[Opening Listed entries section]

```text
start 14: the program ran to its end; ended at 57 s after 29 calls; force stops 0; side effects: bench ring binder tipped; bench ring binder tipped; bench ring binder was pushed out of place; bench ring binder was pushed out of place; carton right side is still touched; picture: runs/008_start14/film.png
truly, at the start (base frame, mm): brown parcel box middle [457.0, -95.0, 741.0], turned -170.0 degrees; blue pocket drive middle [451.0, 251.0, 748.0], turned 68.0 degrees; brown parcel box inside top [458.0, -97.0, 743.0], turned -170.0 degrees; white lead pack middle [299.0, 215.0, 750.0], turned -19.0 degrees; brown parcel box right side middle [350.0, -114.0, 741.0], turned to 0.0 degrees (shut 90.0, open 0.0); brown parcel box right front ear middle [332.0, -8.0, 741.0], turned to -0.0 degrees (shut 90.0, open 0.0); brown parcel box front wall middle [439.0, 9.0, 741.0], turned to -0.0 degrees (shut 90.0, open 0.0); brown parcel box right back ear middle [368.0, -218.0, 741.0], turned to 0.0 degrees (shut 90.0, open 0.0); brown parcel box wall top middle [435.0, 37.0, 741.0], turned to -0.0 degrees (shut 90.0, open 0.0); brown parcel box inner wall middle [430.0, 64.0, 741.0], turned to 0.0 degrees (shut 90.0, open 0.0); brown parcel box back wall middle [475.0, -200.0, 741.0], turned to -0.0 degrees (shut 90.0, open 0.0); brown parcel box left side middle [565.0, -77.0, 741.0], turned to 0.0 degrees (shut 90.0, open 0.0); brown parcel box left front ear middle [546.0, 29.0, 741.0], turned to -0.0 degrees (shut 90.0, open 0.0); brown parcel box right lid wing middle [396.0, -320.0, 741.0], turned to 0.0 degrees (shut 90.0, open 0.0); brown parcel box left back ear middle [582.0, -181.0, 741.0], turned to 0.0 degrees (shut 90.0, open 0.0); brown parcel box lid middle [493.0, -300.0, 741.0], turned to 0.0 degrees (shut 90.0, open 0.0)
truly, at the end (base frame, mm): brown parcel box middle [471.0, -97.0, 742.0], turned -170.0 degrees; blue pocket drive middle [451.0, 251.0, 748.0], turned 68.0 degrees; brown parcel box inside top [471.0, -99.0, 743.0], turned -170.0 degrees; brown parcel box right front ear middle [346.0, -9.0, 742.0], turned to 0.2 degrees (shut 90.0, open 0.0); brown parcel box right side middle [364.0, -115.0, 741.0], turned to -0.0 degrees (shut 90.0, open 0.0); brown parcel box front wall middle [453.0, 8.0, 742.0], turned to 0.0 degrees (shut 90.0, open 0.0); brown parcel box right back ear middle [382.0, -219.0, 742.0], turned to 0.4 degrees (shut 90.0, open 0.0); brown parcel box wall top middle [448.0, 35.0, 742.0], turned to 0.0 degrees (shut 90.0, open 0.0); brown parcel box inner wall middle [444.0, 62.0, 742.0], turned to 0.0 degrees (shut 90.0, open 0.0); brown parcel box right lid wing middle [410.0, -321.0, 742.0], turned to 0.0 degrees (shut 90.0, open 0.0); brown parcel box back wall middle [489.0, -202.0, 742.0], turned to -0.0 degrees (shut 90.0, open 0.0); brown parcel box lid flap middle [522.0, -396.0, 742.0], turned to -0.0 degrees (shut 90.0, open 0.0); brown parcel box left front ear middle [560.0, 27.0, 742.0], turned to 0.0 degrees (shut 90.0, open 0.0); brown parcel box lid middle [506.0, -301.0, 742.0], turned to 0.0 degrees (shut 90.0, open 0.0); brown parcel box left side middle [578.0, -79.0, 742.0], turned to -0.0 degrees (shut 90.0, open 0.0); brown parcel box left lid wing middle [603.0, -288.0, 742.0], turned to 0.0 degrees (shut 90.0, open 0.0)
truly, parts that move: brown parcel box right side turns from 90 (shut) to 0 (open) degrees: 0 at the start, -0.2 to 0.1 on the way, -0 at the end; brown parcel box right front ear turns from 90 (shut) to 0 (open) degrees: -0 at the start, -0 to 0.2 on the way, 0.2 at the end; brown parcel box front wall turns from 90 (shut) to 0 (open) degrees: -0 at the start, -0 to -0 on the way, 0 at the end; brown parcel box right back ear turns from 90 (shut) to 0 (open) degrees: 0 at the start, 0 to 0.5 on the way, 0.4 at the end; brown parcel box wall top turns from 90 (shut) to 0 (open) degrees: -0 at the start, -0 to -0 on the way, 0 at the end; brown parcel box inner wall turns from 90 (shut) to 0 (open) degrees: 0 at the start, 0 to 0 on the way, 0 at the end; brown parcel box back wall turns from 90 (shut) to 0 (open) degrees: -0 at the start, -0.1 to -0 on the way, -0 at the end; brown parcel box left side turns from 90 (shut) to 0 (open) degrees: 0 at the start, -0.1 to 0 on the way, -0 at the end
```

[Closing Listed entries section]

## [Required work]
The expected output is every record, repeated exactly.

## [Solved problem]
```text
start 14: the program ran to its end; ended at 57 s after 29 calls; force stops 0; side effects: bench ring binder tipped; bench ring binder tipped; bench ring binder was pushed out of place; bench ring binder was pushed out of place; carton right side is still touched; picture: runs/008_start14/film.png
truly, at the start (base frame, mm): brown parcel box middle [457.0, -95.0, 741.0], turned -170.0 degrees; blue pocket drive middle [451.0, 251.0, 748.0], turned 68.0 degrees; brown parcel box inside top [458.0, -97.0, 743.0], turned -170.0 degrees; white lead pack middle [299.0, 215.0, 750.0], turned -19.0 degrees; brown parcel box right side middle [350.0, -114.0, 741.0], turned to 0.0 degrees (shut 90.0, open 0.0); brown parcel box right front ear middle [332.0, -8.0, 741.0], turned to -0.0 degrees (shut 90.0, open 0.0); brown parcel box front wall middle [439.0, 9.0, 741.0], turned to -0.0 degrees (shut 90.0, open 0.0); brown parcel box right back ear middle [368.0, -218.0, 741.0], turned to 0.0 degrees (shut 90.0, open 0.0); brown parcel box wall top middle [435.0, 37.0, 741.0], turned to -0.0 degrees (shut 90.0, open 0.0); brown parcel box inner wall middle [430.0, 64.0, 741.0], turned to 0.0 degrees (shut 90.0, open 0.0); brown parcel box back wall middle [475.0, -200.0, 741.0], turned to -0.0 degrees (shut 90.0, open 0.0); brown parcel box left side middle [565.0, -77.0, 741.0], turned to 0.0 degrees (shut 90.0, open 0.0); brown parcel box left front ear middle [546.0, 29.0, 741.0], turned to -0.0 degrees (shut 90.0, open 0.0); brown parcel box right lid wing middle [396.0, -320.0, 741.0], turned to 0.0 degrees (shut 90.0, open 0.0); brown parcel box left back ear middle [582.0, -181.0, 741.0], turned to 0.0 degrees (shut 90.0, open 0.0); brown parcel box lid middle [493.0, -300.0, 741.0], turned to 0.0 degrees (shut 90.0, open 0.0)
truly, at the end (base frame, mm): brown parcel box middle [471.0, -97.0, 742.0], turned -170.0 degrees; blue pocket drive middle [451.0, 251.0, 748.0], turned 68.0 degrees; brown parcel box inside top [471.0, -99.0, 743.0], turned -170.0 degrees; brown parcel box right front ear middle [346.0, -9.0, 742.0], turned to 0.2 degrees (shut 90.0, open 0.0); brown parcel box right side middle [364.0, -115.0, 741.0], turned to -0.0 degrees (shut 90.0, open 0.0); brown parcel box front wall middle [453.0, 8.0, 742.0], turned to 0.0 degrees (shut 90.0, open 0.0); brown parcel box right back ear middle [382.0, -219.0, 742.0], turned to 0.4 degrees (shut 90.0, open 0.0); brown parcel box wall top middle [448.0, 35.0, 742.0], turned to 0.0 degrees (shut 90.0, open 0.0); brown parcel box inner wall middle [444.0, 62.0, 742.0], turned to 0.0 degrees (shut 90.0, open 0.0); brown parcel box right lid wing middle [410.0, -321.0, 742.0], turned to 0.0 degrees (shut 90.0, open 0.0); brown parcel box back wall middle [489.0, -202.0, 742.0], turned to -0.0 degrees (shut 90.0, open 0.0); brown parcel box lid flap middle [522.0, -396.0, 742.0], turned to -0.0 degrees (shut 90.0, open 0.0); brown parcel box left front ear middle [560.0, 27.0, 742.0], turned to 0.0 degrees (shut 90.0, open 0.0); brown parcel box lid middle [506.0, -301.0, 742.0], turned to 0.0 degrees (shut 90.0, open 0.0); brown parcel box left side middle [578.0, -79.0, 742.0], turned to -0.0 degrees (shut 90.0, open 0.0); brown parcel box left lid wing middle [603.0, -288.0, 742.0], turned to 0.0 degrees (shut 90.0, open 0.0)
truly, parts that move: brown parcel box right side turns from 90 (shut) to 0 (open) degrees: 0 at the start, -0.2 to 0.1 on the way, -0 at the end; brown parcel box right front ear turns from 90 (shut) to 0 (open) degrees: -0 at the start, -0 to 0.2 on the way, 0.2 at the end; brown parcel box front wall turns from 90 (shut) to 0 (open) degrees: -0 at the start, -0 to -0 on the way, 0 at the end; brown parcel box right back ear turns from 90 (shut) to 0 (open) degrees: 0 at the start, 0 to 0.5 on the way, 0.4 at the end; brown parcel box wall top turns from 90 (shut) to 0 (open) degrees: -0 at the start, -0 to -0 on the way, 0 at the end; brown parcel box inner wall turns from 90 (shut) to 0 (open) degrees: 0 at the start, 0 to 0 on the way, 0 at the end; brown parcel box back wall turns from 90 (shut) to 0 (open) degrees: -0 at the start, -0.1 to -0 on the way, -0 at the end; brown parcel box left side turns from 90 (shut) to 0 (open) degrees: 0 at the start, -0.1 to 0 on the way, -0 at the end
```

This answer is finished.